Site, supply chain, and building
Because of industrial real estate’s interdependent relationship with goods and their movement, Klimek says these projects need to be approached with a perspective that extends beyond the physical components of the buildings. “The industrial sector’s focus on moving goods implies a host of sustainability issues that go beyond just the impact of the buildings themselves,” Klimek says.
Factoring the supply chain into a project’s site selection has the potential to significantly minimize an industrial project’s environmental impact. By locating its Foamular plant near its growing Northwest customer base, for example, Owens Corning expects to prevent emissions of at least 500 tons of carbon dioxide annually that would have resulted from ground transportation.
Klimek also points to urban infill sites, particularly those that retain previously built infrastructure. AMB research on industrial site-selection strategies suggests that infill locations not only are more sustainable, but provide owners with superior occupancy, rental growth and returns, and efficient supply chain operations.

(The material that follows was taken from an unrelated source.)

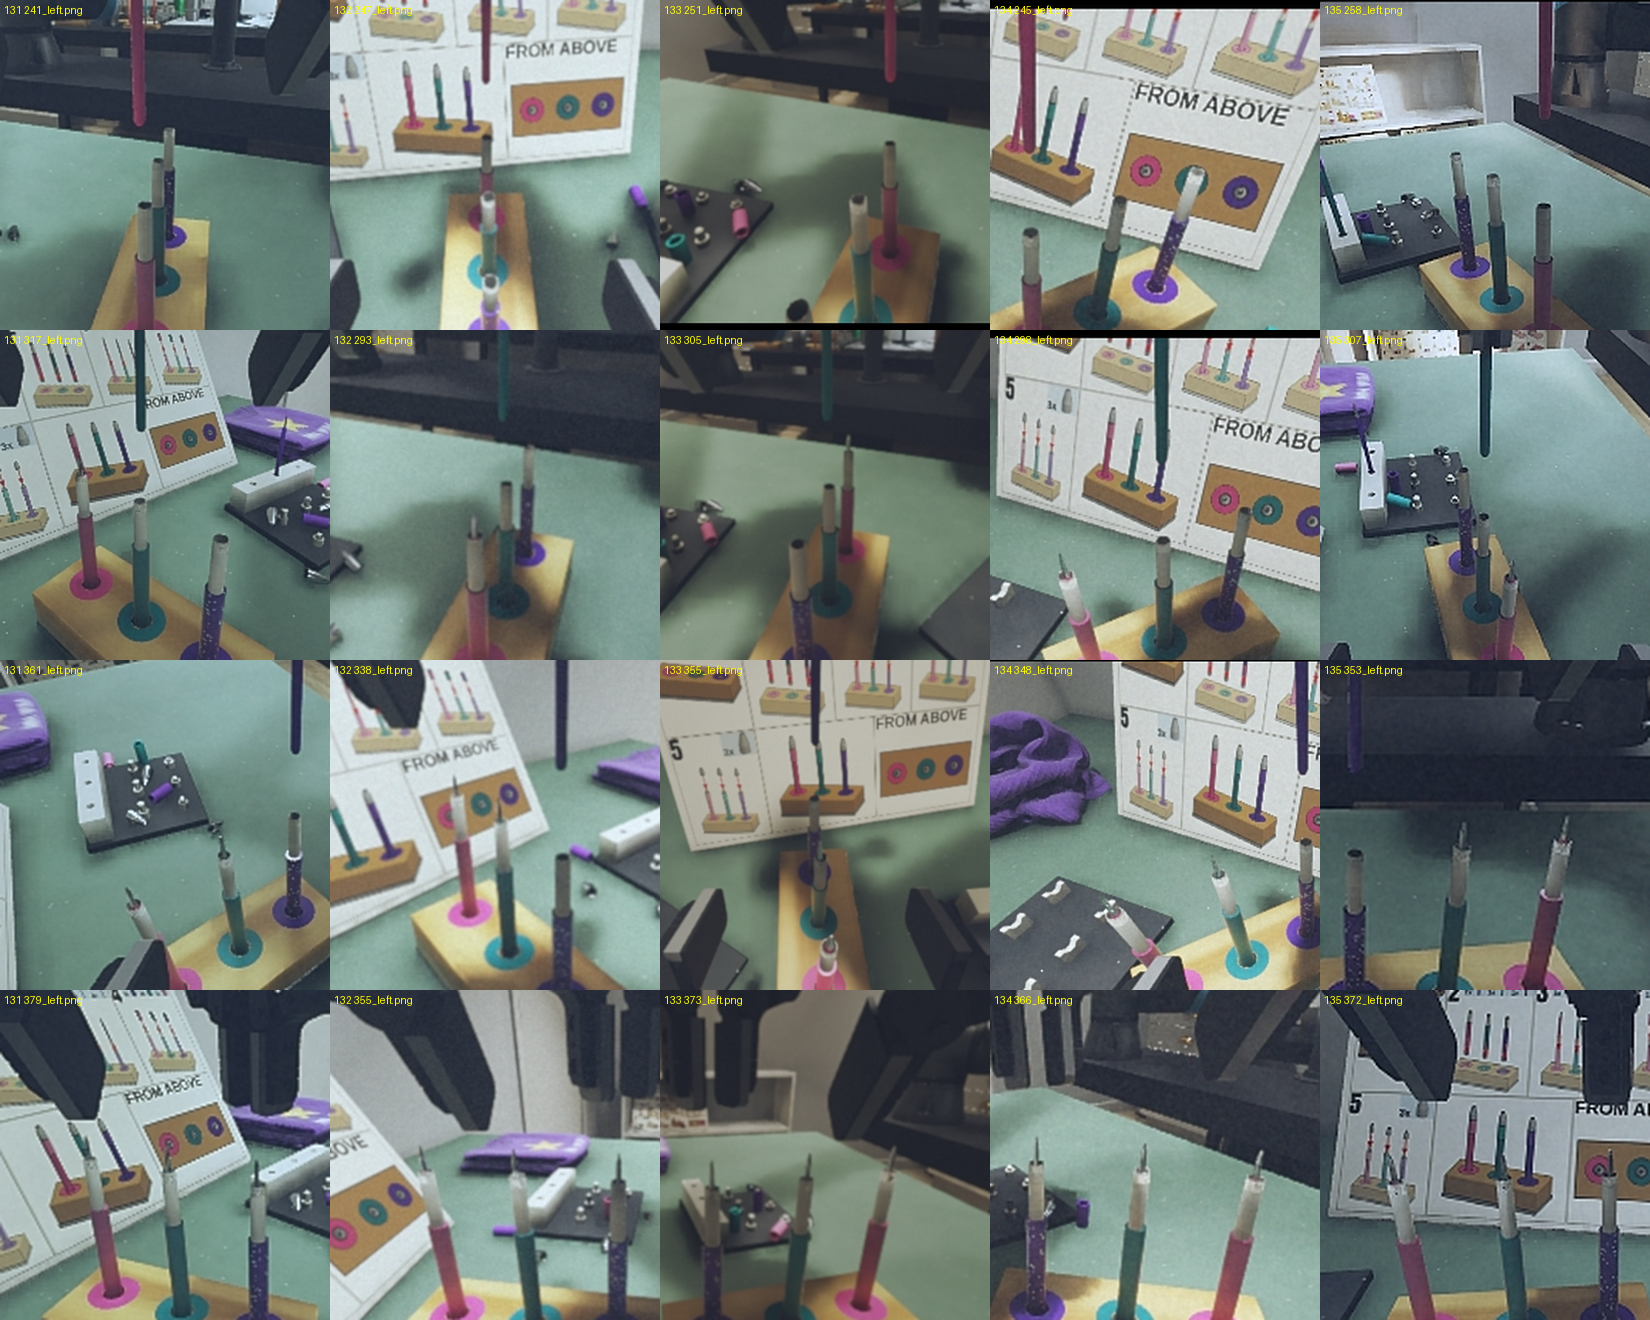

In 2009, ProLogis formed a renewable energy group to focus on renewable energy projects globally. The industrial developer is looking for opportunities to deploy large-scale distributed solar on its more than 450 million square feet of rooftops worldwide. By renting its roof space to utilities and investors, ProLogis has been able to send energy directly back into the grid.
“Industrial buildings are becoming a source for energy rather than a drain,” Klimek says. “In the long run, that’s where industrial can make a big difference in terms of sustainability.”